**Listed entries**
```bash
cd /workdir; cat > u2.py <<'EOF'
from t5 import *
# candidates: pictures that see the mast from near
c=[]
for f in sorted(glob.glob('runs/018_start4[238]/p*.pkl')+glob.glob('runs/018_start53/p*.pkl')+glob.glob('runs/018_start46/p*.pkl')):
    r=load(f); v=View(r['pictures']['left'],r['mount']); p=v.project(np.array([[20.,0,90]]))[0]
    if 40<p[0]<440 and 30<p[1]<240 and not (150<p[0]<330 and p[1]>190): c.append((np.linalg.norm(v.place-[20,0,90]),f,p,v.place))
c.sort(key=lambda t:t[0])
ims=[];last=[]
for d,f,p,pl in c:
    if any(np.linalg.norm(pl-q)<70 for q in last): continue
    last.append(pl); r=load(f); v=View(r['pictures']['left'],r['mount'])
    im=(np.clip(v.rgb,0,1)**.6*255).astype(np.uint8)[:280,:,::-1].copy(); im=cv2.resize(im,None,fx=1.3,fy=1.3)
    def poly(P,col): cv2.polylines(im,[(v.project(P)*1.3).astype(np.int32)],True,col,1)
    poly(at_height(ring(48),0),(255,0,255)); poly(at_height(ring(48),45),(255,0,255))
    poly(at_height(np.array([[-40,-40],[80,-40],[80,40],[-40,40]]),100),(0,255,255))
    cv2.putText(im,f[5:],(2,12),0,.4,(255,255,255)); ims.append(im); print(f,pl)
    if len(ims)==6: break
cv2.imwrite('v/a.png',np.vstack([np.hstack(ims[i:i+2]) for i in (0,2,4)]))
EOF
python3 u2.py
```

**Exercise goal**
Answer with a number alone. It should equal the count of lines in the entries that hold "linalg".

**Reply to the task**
2